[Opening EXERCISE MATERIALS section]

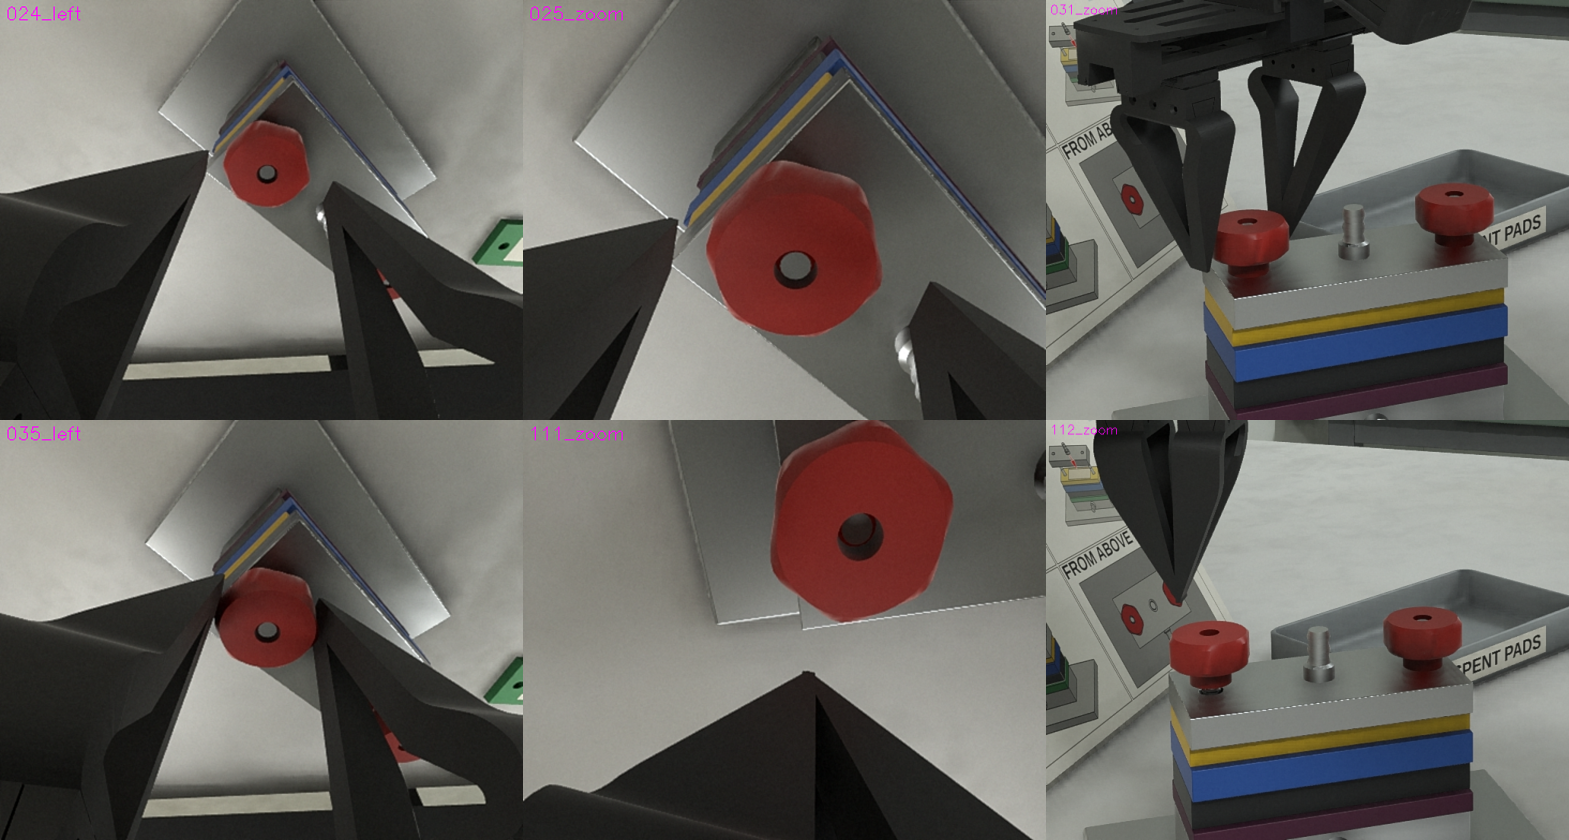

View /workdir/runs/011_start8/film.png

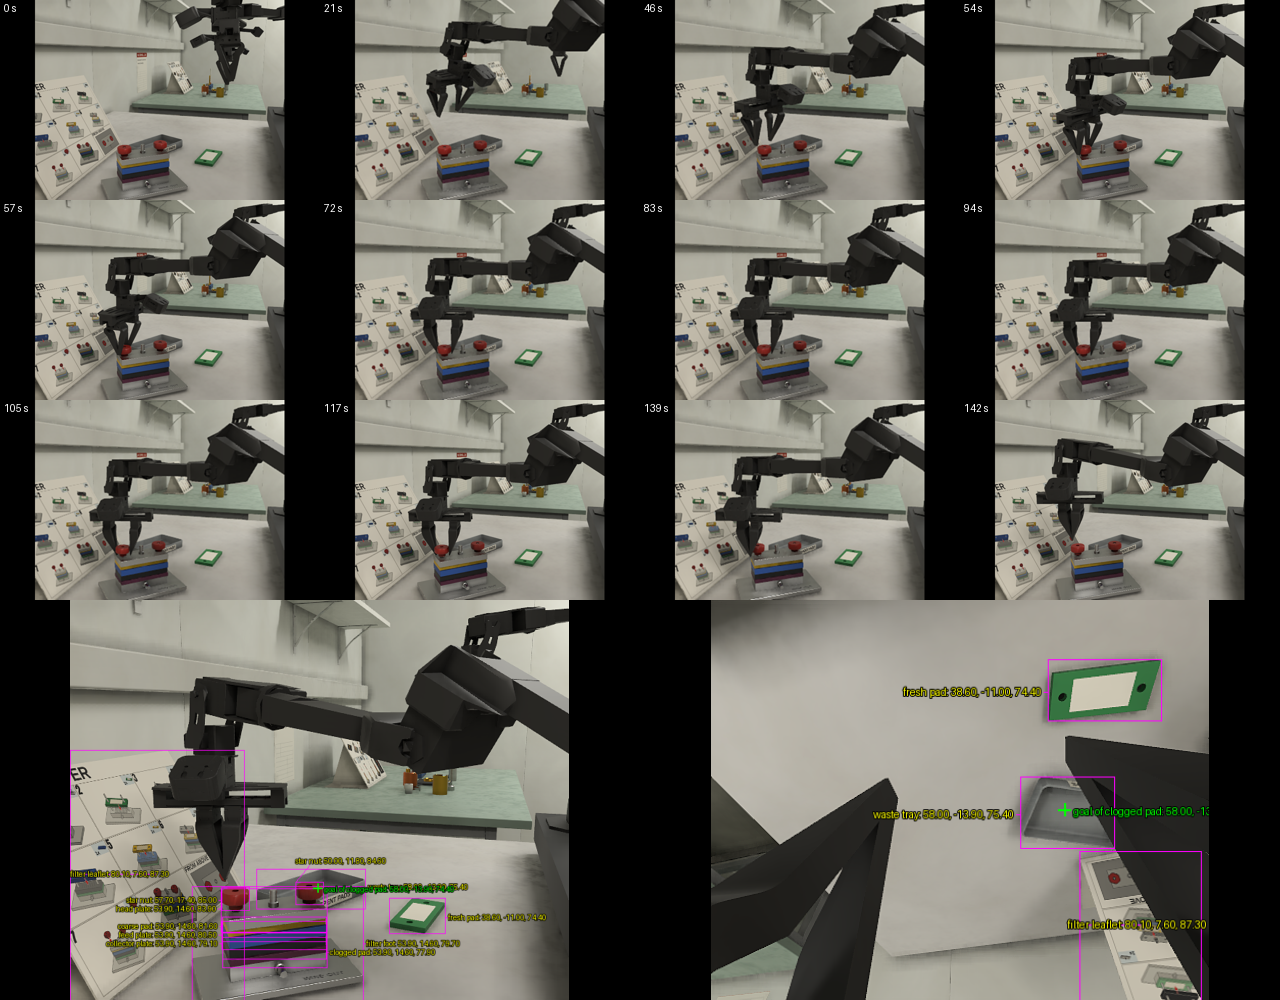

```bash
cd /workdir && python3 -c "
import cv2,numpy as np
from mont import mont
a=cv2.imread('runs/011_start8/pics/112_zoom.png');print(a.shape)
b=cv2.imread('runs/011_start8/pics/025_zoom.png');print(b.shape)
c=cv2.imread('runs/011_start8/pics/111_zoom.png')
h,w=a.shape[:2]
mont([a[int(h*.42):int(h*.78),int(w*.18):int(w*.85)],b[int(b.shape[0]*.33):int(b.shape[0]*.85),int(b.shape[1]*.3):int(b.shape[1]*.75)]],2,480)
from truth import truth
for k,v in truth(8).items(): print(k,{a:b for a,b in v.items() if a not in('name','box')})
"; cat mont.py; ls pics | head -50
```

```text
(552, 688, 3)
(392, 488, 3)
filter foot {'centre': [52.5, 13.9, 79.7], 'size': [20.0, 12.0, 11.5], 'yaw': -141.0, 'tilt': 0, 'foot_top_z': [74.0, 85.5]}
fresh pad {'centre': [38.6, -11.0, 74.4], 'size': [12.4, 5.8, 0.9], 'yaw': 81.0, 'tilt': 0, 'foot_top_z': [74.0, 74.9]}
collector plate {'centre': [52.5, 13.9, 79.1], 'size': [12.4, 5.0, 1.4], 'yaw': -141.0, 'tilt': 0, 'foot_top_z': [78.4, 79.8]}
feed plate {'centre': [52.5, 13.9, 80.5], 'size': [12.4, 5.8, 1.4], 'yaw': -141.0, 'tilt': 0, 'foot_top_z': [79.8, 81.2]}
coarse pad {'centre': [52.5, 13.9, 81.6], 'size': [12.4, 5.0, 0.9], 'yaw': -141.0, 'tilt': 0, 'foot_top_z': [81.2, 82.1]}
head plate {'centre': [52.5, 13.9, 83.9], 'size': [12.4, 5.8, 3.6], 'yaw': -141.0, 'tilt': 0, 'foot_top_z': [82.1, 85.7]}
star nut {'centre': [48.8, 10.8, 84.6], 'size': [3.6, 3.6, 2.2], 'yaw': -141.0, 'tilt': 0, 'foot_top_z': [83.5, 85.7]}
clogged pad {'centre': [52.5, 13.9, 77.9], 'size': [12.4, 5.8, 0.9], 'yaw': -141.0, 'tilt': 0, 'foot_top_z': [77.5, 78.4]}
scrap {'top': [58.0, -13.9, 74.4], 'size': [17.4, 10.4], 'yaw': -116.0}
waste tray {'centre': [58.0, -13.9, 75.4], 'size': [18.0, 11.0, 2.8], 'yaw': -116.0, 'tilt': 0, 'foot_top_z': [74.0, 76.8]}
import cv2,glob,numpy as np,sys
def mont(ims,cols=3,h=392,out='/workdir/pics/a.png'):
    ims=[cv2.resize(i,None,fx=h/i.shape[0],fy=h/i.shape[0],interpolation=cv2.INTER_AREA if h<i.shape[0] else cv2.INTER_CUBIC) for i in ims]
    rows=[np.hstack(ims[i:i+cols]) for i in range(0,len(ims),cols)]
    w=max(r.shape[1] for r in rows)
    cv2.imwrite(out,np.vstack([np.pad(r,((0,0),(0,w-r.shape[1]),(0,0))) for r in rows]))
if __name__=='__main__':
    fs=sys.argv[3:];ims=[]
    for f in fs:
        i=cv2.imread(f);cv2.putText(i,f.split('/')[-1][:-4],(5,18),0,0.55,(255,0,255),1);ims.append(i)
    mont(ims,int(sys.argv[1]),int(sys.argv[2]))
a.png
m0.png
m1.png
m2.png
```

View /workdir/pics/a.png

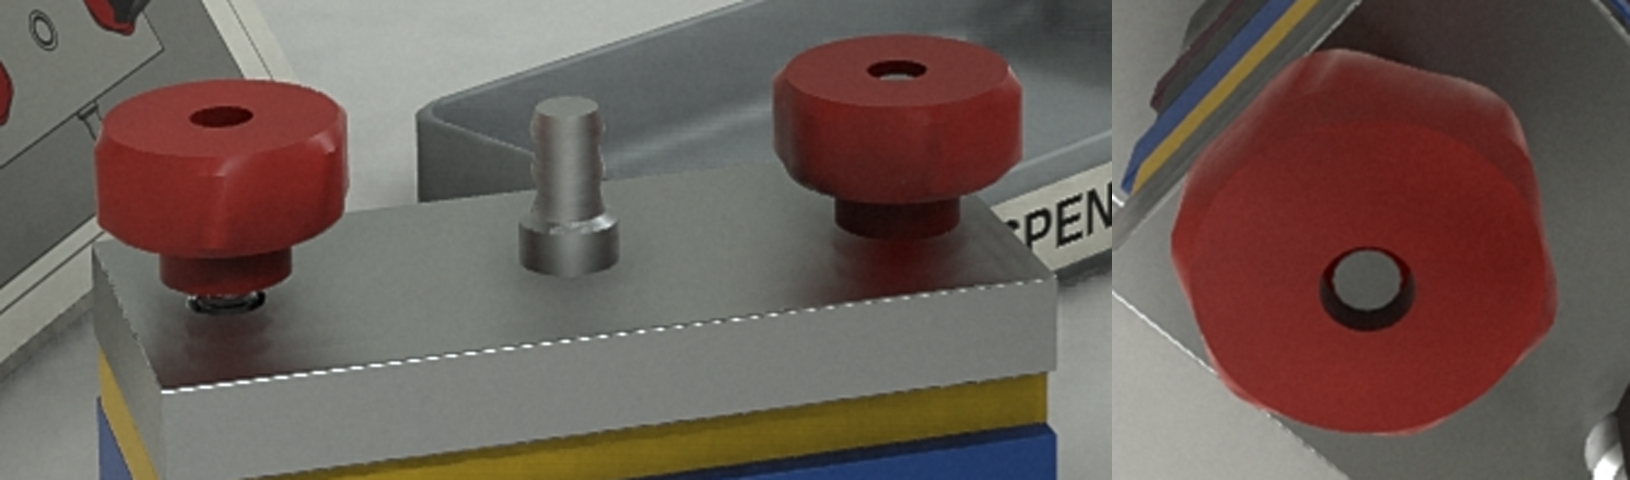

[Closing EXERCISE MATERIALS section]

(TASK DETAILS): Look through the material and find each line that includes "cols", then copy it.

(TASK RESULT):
def mont(ims,cols=3,h=392,out='/workdir/pics/a.png'):
    rows=[np.hstack(ims[i:i+cols]) for i in range(0,len(ims),cols)]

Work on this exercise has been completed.